Storage Buffers vs Uniform Buffers
Uniform buffers are capped at 65536 bytes by the WebGPU spec. Exceeding this crashes on some backends.
// For large arrays: use storage
@group(1) @binding(0) var<storage, read> instances: array<InstanceData>;
// For small per-draw constants: use uniform
@group(0) @binding(1) var<uniform> time: TimeUniforms;
Prefer storage buffers for:
- Instance arrays (sprites, particles, tiles)
- Light lists
- Any array whose size is not known at shader-compile time
Bind Group Layout: The Central Rule
Never scatter magic @group(N) @binding(M) literals across multiple files. Define one binding map in Rust and reference it everywhere.
pub mod group {
pub const GLOBAL: u32 = 0;
pub const MATERIAL: u32 = 1;
pub const OBJECT: u32 = 2;
}
pub mod binding {
pub const CAMERA: u32 = 0;
pub const TIME: u32 = 1;
pub const LIGHTS: u32 = 2;
pub const ALBEDO_TEXTURE: u32 = 0;
pub const ALBEDO_SAMPLER: u32 = 1;
pub const NORMAL_TEXTURE: u32 = 2;
pub const INSTANCES: u32 = 0;
}
The BindGroupLayout constructed in Rust must use the same indices. The WGSL @group/@binding attributes must match. Any mismatch is a runtime error caught by naga at pipeline creation.
Vertex Format
@location indices in WGSL must match the shader_location fields in wgpu::VertexAttribute.
struct VertexInput {
@location(0) position: vec3<f32>,
@location(1) uv: vec2<f32>,
@location(2) normal: vec3<f32>,
}
const VERTEX_ATTRS: &[wgpu::VertexAttribute] = &wgpu::vertex_attr_array![
0 => Float32x3,
1 => Float32x2,
2 => Float32x3,
];
For instanced rendering, instance attributes go in a second VertexBufferLayout with step_mode: wgpu::VertexStepMode::Instance and @location indices continuing from where the vertex buffer left off.
Coordinate Systems
| Space | Convention |
|---|
| NDC | X: -1 left, +1 right. Y: -1 bottom, +1 top (Y-up). Z: 0..1 depth |
| Clip space | Right-handed, same Y-up as NDC |
| Texture UV | (0,0) top-left, Y-down (opposite of NDC Y) |
| wgpu depth | 0.0 = near, 1.0 = far |
When sampling a render target as a texture, flip UV.y if it was rendered with a standard camera matrix.
Time Uniforms
WGSL has no built-in clock. Pass elapsed time from Rust.
struct TimeUniforms {
elapsed: f32, // total seconds since start
delta: f32, // seconds since last frame
_pad: vec2<f32>,
}
@group(0) @binding(1) var<uniform> time: TimeUniforms;
Write this uniform once per frame before any draw calls that consume it.
Naga Validation
wgpu runs naga at create_render_pipeline time. Errors surface as panics or log messages - not at shader load.
Validation catches:
- Type mismatches between stages (vertex output != fragment input)
- Missing
@builtin(position) in vertex output
- Unresolved bindings
- Struct size mismatches
Enable wgpu tracing in dev builds to see full naga errors:
RUST_LOG=wgpu_core=warn,naga=info cargo run
Hot Reload Pattern
fn rebuild_pipeline(device: &wgpu::Device, path: &str) -> wgpu::RenderPipeline {
let src = std::fs::read_to_string(path).expect("shader not found");
let module = device.create_shader_module(wgpu::ShaderModuleDescriptor {
label: Some(path),
source: wgpu::ShaderSource::Wgsl(src.into()),
});
build_pipeline(device, &module)
}
Watch shader files with notify crate. On change event, call rebuild_pipeline and swap the stored RenderPipeline. The old pipeline stays alive until all in-flight frames complete (wgpu handles this via Arc internally).

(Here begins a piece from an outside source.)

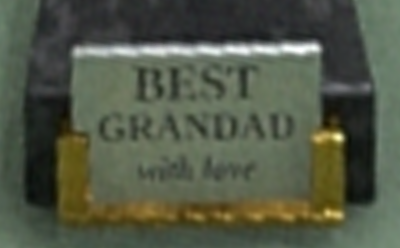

For larger projects, use naga-oil for #import preprocessing and shader composition before passing source to wgpu.
Rules
- Never scatter raw
@group/@binding numbers - keep one binding map in Rust.
- Every WGSL uniform struct must have a
#[repr(C)] Rust mirror checked with bytemuck::Pod.
- Use storage buffers for arrays that may exceed 65536 bytes.
@location indices in WGSL vertex structs must match shader_location in VertexBufferLayout.
- Pass time via a uniform - do not use WGSL clock functions (none exist in standard WGSL).
- Check naga validation output when a pipeline creation panics - the error is almost always there.